What more do you want from me?
Randomer: Anybody got a lighter (fogo/fire in Portuguese)?

Me: Nah, I've just got some fire ban... *realises there's no words for banter in Portuguese* jokes, words, fire words..

*Cue the group around me to turn on me with a look of pitiful disgust*

  Oops. This is just one example of the comedic issue that I have here. Now that fire banter joke wasn't even funny, but one of those stupid little comments that you make with your mates just to take the piss. You know the ones you don't even think about that just fire out of you. Well, you can't do that here.

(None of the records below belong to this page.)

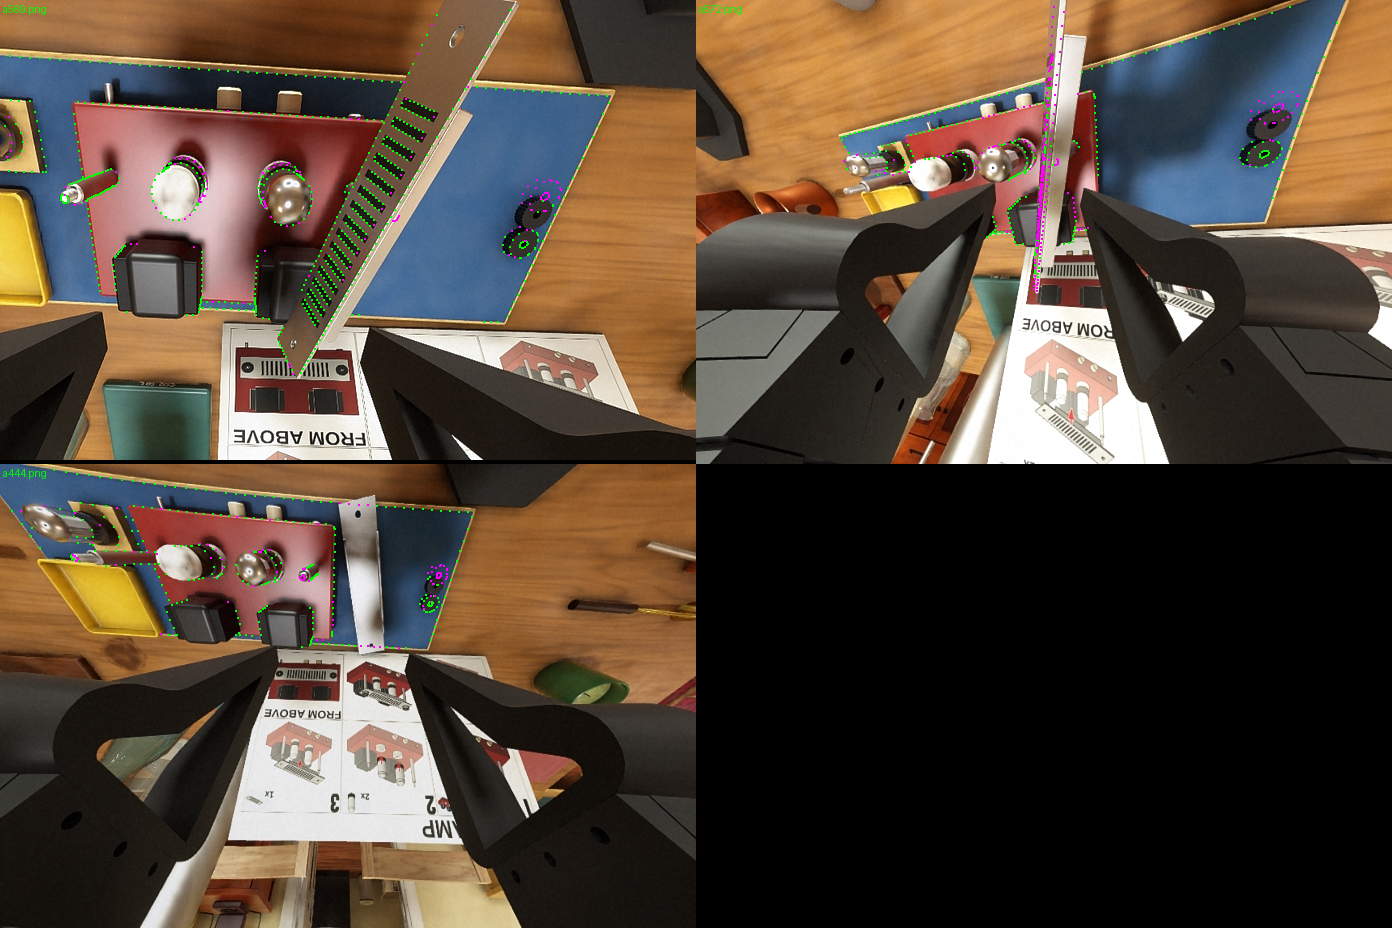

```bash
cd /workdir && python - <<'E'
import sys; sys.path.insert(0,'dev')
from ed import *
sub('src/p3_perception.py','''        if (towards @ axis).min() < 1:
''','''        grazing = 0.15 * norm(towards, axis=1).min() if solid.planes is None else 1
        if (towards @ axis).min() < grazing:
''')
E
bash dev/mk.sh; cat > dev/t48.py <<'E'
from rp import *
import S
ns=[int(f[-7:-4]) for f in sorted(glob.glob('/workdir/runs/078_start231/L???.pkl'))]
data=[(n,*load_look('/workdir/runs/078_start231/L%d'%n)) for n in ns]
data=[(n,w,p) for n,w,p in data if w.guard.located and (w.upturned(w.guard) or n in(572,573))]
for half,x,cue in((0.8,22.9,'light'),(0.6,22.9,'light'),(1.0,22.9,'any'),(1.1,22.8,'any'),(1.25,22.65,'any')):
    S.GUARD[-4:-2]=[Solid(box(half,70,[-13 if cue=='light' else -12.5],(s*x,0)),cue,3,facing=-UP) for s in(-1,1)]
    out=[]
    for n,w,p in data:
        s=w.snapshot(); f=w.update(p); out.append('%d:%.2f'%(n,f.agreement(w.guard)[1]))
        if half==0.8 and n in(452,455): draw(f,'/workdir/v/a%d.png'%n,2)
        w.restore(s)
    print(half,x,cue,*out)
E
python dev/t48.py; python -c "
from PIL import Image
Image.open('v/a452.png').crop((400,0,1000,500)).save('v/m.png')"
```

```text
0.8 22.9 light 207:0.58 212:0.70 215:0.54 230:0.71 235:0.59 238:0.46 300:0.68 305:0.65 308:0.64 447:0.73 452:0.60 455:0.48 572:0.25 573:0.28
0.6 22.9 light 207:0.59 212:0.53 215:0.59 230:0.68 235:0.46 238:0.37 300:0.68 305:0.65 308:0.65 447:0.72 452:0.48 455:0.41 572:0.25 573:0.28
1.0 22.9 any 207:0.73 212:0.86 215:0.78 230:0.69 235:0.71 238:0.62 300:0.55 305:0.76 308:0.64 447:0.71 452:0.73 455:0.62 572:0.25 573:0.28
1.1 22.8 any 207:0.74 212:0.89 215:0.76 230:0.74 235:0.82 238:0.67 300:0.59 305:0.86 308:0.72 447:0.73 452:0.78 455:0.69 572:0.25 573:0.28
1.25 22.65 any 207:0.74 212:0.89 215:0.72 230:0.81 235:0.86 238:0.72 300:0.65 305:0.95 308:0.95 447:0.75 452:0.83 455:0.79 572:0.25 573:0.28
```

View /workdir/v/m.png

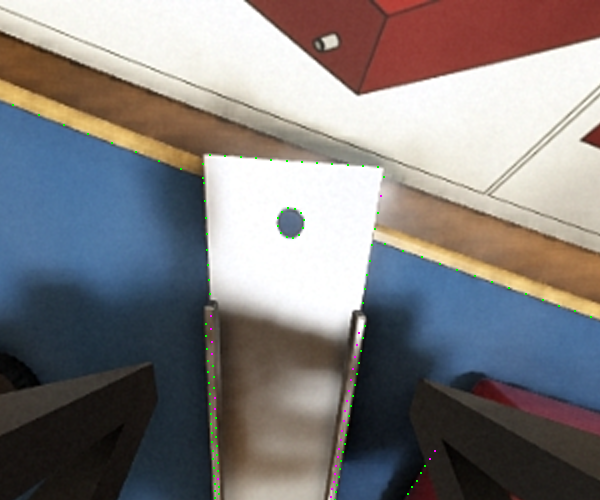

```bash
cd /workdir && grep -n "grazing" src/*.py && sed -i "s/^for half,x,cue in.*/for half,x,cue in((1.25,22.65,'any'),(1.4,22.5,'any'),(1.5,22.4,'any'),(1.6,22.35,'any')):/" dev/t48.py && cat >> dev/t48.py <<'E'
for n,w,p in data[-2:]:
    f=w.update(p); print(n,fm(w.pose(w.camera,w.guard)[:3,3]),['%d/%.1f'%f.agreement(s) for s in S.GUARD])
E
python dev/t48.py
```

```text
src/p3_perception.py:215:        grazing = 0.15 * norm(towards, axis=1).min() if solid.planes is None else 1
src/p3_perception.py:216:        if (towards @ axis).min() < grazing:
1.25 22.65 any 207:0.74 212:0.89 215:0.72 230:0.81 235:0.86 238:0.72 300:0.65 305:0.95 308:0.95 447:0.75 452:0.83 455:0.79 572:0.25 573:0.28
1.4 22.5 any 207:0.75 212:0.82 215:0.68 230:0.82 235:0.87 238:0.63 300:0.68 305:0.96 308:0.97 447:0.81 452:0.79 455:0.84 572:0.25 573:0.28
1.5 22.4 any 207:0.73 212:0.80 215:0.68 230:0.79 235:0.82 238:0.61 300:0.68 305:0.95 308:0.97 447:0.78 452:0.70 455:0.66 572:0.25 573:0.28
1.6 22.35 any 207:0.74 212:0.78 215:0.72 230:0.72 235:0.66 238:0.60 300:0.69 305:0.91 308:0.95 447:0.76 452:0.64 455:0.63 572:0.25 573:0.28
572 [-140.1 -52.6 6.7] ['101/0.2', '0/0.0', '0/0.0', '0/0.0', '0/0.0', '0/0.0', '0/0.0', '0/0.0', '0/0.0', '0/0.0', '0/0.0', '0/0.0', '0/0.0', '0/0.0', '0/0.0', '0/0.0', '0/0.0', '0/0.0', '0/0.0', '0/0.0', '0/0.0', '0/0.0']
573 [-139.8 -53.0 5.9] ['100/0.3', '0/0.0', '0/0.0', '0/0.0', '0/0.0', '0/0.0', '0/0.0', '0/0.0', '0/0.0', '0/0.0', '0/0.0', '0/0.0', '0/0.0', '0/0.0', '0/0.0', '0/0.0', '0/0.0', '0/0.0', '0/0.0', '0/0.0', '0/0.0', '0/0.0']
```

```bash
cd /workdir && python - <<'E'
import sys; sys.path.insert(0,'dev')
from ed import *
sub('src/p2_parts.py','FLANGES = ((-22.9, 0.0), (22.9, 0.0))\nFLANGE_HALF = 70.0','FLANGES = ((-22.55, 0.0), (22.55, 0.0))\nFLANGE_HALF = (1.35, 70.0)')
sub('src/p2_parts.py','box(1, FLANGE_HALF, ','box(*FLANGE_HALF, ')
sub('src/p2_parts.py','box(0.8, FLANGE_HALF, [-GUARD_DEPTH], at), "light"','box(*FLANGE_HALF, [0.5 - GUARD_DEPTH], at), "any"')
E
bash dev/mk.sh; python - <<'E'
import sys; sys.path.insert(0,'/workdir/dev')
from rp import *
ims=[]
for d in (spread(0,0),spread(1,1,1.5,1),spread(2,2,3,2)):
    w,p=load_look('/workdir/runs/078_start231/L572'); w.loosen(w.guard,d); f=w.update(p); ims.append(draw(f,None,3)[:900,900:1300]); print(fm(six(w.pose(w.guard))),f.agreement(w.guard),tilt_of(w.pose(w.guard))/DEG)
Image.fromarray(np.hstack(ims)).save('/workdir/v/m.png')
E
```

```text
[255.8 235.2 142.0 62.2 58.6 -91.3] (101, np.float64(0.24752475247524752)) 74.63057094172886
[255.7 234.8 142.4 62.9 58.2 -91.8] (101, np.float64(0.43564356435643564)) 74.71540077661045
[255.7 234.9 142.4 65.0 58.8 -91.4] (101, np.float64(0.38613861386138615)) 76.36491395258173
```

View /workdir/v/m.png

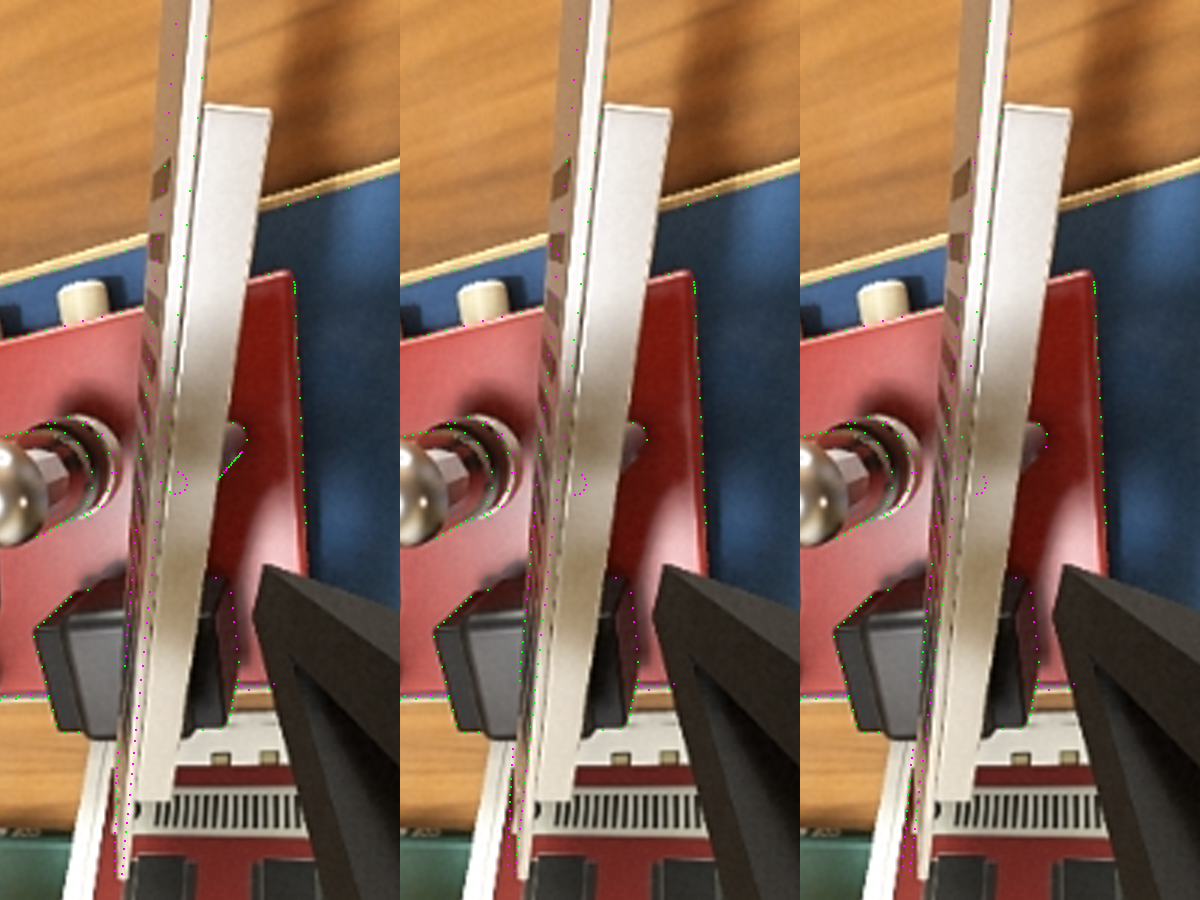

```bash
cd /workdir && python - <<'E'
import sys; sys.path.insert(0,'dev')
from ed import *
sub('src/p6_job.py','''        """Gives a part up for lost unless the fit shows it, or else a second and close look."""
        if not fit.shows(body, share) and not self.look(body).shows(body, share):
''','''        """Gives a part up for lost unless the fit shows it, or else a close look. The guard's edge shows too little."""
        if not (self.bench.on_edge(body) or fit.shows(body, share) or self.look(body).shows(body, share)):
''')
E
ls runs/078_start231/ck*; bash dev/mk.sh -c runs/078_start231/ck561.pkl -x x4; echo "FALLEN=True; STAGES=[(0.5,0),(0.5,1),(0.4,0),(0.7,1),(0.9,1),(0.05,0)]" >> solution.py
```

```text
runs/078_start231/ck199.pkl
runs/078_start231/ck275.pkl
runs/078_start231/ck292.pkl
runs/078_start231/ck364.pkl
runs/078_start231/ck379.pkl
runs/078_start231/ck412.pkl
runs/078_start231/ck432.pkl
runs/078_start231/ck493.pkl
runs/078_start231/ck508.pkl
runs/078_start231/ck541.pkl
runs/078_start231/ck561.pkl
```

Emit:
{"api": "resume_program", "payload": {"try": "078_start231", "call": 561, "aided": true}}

  Firstly, every joke has to be very carefully thought out before being made, by which time the moment has probably passed. Is the Portuguese right? Is it culturally transferable? Is it even funny?Secondly, every joke runs the risk of leading to a situation where no one gets it, but they demand you to explain it for the next 5 minutes. This has happened to me way too much and I can tell you now that this encounter never leads to the whole group cracking up on realisation of your quick-wit. Quite the contrary, actually:

  A tepid, damp, squib of half-hearted snickering.

  Anyway, these are the main suspects. Pretty serious stuff right? How I've survived over here with such issues is beyond me, but I'm still here. Just in case you don't yet feel infinite levels of sympathy for me, here's a list of the things that narrowly missed out on a full paragraph of ranting...
  • As much as I love a bottled beer poured gradually into a 75ml cup, I would love a 568ml smeary pint glass of drafted beer from a pub.   
  • Having to watch most of my football on a crisp packet stream from the dark end of the internet - and having almost every goal so far ruined by a Twitter feed that is watching 2 minutes ahead of myself. 
  • The fact that every supermarket has a completely different variation of vegetables and meats. One will be full of chicken and carrots, another will exclusively stock ham and peppers. You go for a weekly shop and you never quite know what's in store... (pun intended, I am funny). 
  • I'm genuinely convinced that the Brazilian weather forecast is run by a chimpanzee with a bottle of vodka. A day of 'constant rain and thunderstorms' can easily be a 35 degree day of blue skies and sunshine. Stop making the pale gringo go out in the sun wearing a jacket. 
  • The word 'Nossa' which translates to 'wow' but is used as frequently as 'the' in Brazilian culture. The enthusiasm for everything is admirable but not quite suited for our British pessimism. Sometimes grey is is the best colour. 
  • People walking slowly. By slowly I don't mean at a leisurely pace, but as if they'd just been injected with some intense sedatives. This isn't everyone - and is worse in Rio de Janeiro - but when it happens it really grinds my gears. Put some samba on and they're stepping quicker than a tap-dancer on speed, but on a narrow pavement... pure sloths. 
  • Speaking of the musical joy, the final point is every party turning in a samba or funky fest (below left, kinda), tossing aside any music to our taste. If you can't samba to it or twerk to it, it's out the door. And no, I can't samba or move my hips because they were locked up the day my British citizenship was confirmed. Ain't no-one finding that key. 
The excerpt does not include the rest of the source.